47. lac operon • Lac operon – encodes 3 proteins involved in galactosides uptake and catabolism. • Permease – imports galactosides (lactose) • b-galactosidase – Cleaves lactose to glucose and galactose. • b-galactoside transacetylase – acetylates b-galactosides • Expression of lac operon is negatively regulated by the lacI protein

48. The lac I protein • The structural genes of the lac operon are controlled by negative regulation • lacI gene product is the lac repressor • When the lacI protein binds to the lac operator it prevents transcription • lac repressor – 2 domains - DNA binding on N-term; C-term. binds inducer, forms tetramer.

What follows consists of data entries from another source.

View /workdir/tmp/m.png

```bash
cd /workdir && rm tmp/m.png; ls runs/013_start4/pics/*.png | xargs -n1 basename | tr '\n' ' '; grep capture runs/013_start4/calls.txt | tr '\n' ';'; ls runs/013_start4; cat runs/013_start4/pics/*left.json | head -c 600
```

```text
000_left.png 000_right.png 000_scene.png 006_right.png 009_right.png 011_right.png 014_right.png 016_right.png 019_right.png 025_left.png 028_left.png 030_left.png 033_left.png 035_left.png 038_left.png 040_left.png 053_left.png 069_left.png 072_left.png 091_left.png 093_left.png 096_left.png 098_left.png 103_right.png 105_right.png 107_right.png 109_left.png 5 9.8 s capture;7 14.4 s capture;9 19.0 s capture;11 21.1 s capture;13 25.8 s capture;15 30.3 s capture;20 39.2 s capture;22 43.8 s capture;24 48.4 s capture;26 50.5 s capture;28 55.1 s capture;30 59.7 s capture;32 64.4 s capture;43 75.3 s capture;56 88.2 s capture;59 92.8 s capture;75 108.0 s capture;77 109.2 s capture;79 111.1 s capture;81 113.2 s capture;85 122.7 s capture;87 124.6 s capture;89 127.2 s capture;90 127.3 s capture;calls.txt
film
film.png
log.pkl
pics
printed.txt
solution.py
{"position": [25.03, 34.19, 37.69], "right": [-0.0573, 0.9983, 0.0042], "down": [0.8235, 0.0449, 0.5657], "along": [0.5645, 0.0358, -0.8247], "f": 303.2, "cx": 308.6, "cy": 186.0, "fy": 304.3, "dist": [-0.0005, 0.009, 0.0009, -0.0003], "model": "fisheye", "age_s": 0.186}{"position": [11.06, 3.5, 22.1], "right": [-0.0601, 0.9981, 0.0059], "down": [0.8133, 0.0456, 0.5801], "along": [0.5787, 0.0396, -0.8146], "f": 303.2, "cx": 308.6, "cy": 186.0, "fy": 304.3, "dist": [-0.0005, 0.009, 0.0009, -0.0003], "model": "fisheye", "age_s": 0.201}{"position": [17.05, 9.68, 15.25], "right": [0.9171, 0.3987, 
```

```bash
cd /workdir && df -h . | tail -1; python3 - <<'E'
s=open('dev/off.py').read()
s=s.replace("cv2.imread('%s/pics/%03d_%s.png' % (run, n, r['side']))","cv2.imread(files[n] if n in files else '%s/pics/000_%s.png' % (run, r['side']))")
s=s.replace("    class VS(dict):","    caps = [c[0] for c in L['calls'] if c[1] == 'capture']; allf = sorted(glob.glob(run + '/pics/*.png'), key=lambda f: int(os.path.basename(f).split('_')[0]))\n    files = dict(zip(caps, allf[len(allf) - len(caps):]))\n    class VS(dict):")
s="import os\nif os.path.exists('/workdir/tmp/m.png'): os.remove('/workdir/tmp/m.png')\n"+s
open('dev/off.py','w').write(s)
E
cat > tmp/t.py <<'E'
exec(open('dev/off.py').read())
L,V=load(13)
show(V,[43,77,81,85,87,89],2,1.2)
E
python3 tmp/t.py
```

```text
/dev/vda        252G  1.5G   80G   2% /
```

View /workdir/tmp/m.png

49. Inhibition of repression of lac operon by inducer binding to lacI • Binding of inducer to lacI cause allosteric change that prevents binding to the operator • Inducer is allolactose which is formed when excess lactose is present.

50. Catabolite Repression of lac Operon (Positive regulation) • When excess glucose is present, the lac operon is repressed even in the presence of lactose. • In the absence of glucose, the lac operon is induced. • Absence of glucose results in the increase synthesis of cAMP • cAMP binds to cAMP regulatory protein (CRP) (AKA CAP). • When activated by cAMP, CRP binds to lac promoter and stimulates transcription.